Und schliesslich sprangen die Bilder zu einem Seminar an der Hochschule der Künste Bern mit Res Ingold, Konzeptkünstler und Professor an der Akademie der Bildenden Künste München. Im Progr in Bern bauten wir in einem Atelier aus den Materialen, die wir zufällig in der Stadt auftrieben, eine Gefängniszelle nach. Darin haben wir Kursteilnehmer schliesslich performt, wild und spontan, und doch ergab am Ende irgendwie alles einen Sinn. Ich trug einen fiktiven Liebesbrief eines Knastis vor – jetzt bin ich in selber dieser Knasti und spüre alle Arten von Begehren in Reinform. Res riet uns „einfach immer Spuren zu legen“ als Antwort auf unser brotloses Dasein als Kunstschaffende. Gerade in dieser Zeit entfaltet dieser schlichte Satz seine ganze Schönheit und Hoffnung. Ist es nicht seltsam, wie manche Sätze erst nach Jahren wie Blüten aufgehen? Wie uns Bekannte aus der Vergangenheit wieder zuwinken – und verschwörerisch flüstern: „Wir werden alle wieder zusammenfinden, wenn wir nur unsere Spuren hinterlassen!“

Die Reise durch meine Vergangenheit machte mir deutlich, wie viel kreativer ich im analogen Zeitalter war – oder wie ich den Raum anders einnahm, mich anders bewegte. Ich las laut Gedichte, performte sie. Ich konnte mich viel konzentrierter meinen Geschichten widmen. Wie mühelos tauchte ich in die magische Atmosphäre meiner Gedankenwelt ein. Und meine Fiktionen spiegelten sich in meiner Alltagswelt, um noch ein bisschen zu verweilen, um mir Gesellschaft zu leisten und zu versichern: Du bist auf dem richtigen Weg. Wie süchtig war ich damals nach diesem schwärmerischen Zustand! Und jetzt, ganz langsam, stellt sich der Flow wieder ein, jeder Lufthauch bringt mir ein Stück dieser verloren geglaubten Kraft zurück, jedes Mal, wenn ich am Fenster stehe, und in den Himmel schaue. Heute zwitschern auch hier in der Altstadt die Vögel lauter.

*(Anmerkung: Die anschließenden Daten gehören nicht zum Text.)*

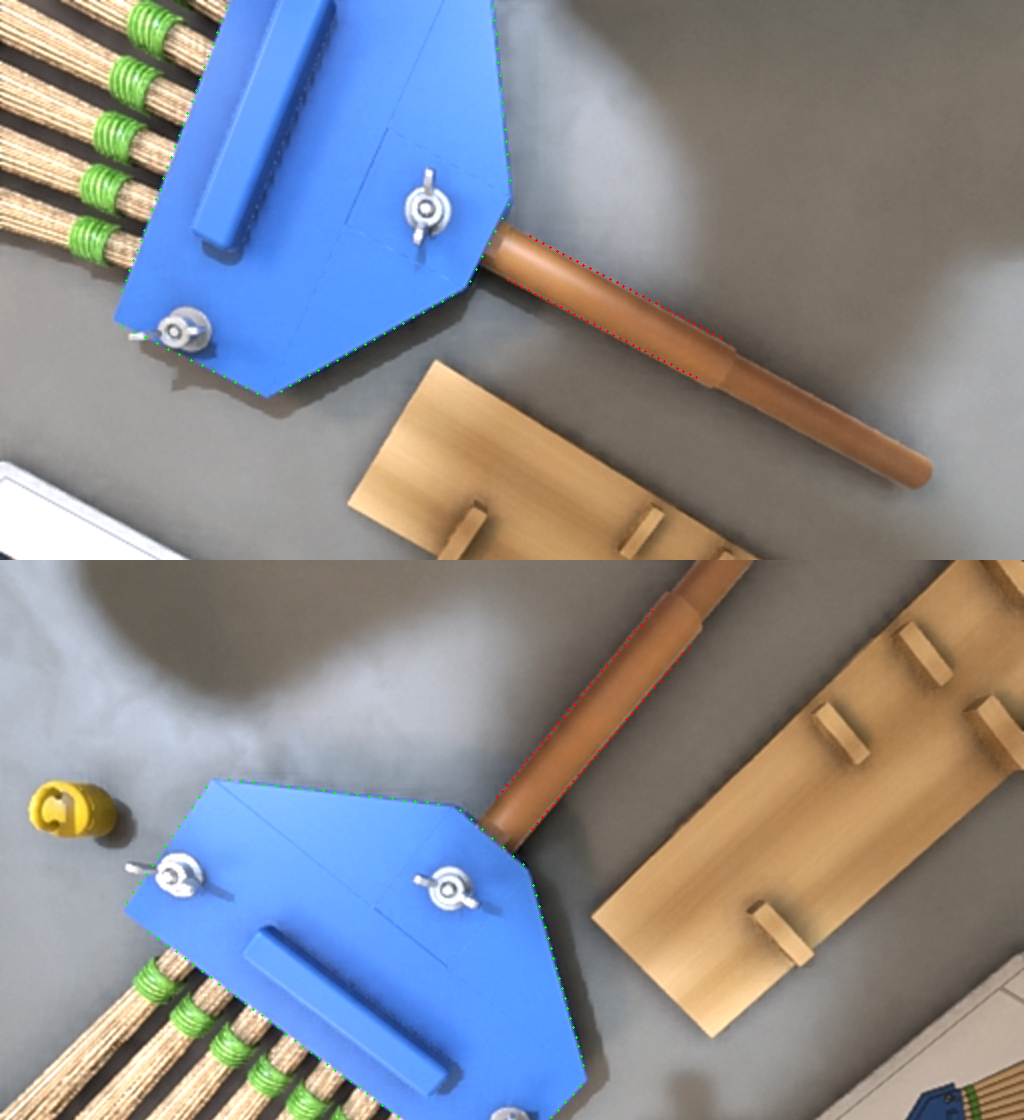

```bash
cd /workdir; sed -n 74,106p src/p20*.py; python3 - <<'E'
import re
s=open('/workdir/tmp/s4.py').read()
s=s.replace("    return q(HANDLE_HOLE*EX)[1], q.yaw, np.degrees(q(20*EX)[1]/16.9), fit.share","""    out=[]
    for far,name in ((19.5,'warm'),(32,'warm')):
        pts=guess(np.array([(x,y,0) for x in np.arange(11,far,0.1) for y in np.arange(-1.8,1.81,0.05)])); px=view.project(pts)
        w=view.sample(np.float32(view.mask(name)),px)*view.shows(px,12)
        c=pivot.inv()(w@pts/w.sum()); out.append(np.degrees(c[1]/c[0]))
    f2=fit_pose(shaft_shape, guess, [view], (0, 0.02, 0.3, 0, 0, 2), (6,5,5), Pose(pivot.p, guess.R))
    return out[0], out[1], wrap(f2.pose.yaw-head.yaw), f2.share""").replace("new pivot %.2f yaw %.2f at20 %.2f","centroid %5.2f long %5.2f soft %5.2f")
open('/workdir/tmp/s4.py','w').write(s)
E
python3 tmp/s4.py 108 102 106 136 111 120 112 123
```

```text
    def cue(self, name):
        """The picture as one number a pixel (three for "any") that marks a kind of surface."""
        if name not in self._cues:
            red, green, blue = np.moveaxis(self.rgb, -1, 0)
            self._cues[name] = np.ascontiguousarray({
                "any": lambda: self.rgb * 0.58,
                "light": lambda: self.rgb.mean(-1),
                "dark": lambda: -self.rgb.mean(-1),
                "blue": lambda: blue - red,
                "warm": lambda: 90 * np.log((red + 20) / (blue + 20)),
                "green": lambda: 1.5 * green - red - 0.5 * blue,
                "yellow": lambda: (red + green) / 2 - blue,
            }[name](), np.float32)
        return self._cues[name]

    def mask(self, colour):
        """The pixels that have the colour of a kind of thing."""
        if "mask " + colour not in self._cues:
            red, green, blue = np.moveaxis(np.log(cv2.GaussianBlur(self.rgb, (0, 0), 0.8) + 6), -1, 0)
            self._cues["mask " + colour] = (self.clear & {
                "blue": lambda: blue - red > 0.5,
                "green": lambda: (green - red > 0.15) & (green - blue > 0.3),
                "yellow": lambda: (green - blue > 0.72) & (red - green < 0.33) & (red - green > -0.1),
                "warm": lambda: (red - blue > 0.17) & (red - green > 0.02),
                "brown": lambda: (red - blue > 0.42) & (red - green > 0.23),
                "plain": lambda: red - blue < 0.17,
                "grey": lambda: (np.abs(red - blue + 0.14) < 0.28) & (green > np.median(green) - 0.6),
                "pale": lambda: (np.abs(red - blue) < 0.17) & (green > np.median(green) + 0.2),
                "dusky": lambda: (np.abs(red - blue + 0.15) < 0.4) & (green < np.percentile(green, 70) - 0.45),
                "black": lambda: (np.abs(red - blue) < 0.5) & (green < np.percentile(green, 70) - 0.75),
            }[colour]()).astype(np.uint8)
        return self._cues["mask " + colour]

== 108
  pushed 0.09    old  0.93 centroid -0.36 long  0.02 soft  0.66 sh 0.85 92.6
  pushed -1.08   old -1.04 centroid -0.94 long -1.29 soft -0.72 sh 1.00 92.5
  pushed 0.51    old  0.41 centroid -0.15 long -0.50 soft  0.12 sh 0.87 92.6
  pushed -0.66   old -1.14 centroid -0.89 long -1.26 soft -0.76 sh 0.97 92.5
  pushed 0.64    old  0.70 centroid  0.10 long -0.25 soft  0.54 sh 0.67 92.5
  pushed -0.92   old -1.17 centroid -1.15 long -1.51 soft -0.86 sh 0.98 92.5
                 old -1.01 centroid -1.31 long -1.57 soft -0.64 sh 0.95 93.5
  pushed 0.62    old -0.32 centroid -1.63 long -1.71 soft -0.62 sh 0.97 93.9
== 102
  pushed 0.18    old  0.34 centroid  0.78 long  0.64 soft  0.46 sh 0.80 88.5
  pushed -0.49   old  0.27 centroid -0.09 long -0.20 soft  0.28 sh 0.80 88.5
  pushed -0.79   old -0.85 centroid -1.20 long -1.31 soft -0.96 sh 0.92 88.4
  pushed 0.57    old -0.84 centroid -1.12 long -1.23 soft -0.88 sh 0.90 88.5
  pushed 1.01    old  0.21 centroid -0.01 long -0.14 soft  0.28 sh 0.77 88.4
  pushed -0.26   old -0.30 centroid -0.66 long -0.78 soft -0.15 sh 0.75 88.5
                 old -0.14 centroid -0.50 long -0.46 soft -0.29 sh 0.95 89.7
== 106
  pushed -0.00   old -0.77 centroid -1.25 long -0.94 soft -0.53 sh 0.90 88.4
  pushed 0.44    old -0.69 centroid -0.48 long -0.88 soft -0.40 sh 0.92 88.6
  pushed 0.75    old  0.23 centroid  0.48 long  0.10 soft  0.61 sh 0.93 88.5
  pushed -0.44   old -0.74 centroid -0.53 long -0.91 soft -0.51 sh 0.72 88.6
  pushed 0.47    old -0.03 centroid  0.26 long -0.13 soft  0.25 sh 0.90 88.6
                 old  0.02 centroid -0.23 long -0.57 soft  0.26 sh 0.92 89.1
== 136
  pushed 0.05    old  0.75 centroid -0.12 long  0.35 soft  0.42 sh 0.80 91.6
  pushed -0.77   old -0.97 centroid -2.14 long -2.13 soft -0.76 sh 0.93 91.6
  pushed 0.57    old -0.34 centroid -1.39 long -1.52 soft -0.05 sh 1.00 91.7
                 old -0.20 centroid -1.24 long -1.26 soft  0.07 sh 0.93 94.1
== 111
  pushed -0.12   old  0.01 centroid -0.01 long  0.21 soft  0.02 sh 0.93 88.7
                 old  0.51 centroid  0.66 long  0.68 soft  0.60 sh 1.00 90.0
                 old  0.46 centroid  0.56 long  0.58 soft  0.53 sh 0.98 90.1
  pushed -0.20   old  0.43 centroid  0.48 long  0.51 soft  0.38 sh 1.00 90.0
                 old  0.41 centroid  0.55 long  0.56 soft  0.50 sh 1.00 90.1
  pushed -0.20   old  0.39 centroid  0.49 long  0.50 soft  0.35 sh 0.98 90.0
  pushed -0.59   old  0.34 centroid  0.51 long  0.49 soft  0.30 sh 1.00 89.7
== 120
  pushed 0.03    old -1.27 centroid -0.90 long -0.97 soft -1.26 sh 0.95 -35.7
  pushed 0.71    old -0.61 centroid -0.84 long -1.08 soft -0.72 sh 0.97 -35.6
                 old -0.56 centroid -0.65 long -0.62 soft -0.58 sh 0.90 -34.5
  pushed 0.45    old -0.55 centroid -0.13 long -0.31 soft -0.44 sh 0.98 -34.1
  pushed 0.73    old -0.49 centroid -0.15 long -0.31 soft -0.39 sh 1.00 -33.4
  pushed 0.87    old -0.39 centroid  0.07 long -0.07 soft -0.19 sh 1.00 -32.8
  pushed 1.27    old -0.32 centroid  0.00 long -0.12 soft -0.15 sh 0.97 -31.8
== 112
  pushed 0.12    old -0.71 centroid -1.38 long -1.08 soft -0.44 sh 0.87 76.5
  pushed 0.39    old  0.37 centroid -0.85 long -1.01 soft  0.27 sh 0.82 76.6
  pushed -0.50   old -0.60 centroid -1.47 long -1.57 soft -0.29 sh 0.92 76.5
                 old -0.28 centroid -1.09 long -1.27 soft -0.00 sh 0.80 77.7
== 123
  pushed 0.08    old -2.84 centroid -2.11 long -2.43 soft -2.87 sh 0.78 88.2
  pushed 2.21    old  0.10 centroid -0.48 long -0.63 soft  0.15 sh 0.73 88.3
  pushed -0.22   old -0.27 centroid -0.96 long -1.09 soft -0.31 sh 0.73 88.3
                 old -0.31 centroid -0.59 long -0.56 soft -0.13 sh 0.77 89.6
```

Damals, mit siebzehn, als ich zu schreiben begann, kam noch etwas anderes hinzu: Die Verliebtheit in das Leben, die grenzenlose Neugierde, im Wechsel mit den tieftraurigen Phasen, aber auch diese Musik lebte ich bedingungslos. Nirvana ist Teil meiner DNA. Möglich war alles, und „ich wollte alles, im Moment, sofort und vollkommen oder ich wollte gar nichts.“ Die Schauspielprüfung habe ich nur drei Mal probiert, die meisten AnwärterInnen nehmen zwanzig Anläufe, aber Antigone und Jeanne d’Arc habe ich bis heute verinnerlicht.

Und wenn ich mich heute nach etwas sehne, dann nach dieser Wildheit; rauszugehen, zu tanzen, Menschen zu treffen, die nicht hypnotisch auf ihre Bildschirme starren. Gespräche zu führen, frei von der Leber weg, zu lachen, sich zu umarmen, Menschen zu riechen, ihr Herz schlagen zu hören.

Ja, ich stelle mir vor, dass die Menschen nach diesem Spuk wieder so sind wie früher. Und vielleicht ist das ja möglich, wenn sie diese Zeitreise in die Vergangenheit auch machen, und ihr verloren geglaubtes Ich mit dem jugendlichen Übermut, den Träumen und den Visionen mitnehmen ins Jahr 2020. Und vielleicht lassen sich die Digital Natives ja auf unsere Erzählungen ein, um es selbst auszuprobieren: Das alte, verloren geglaubte Leben.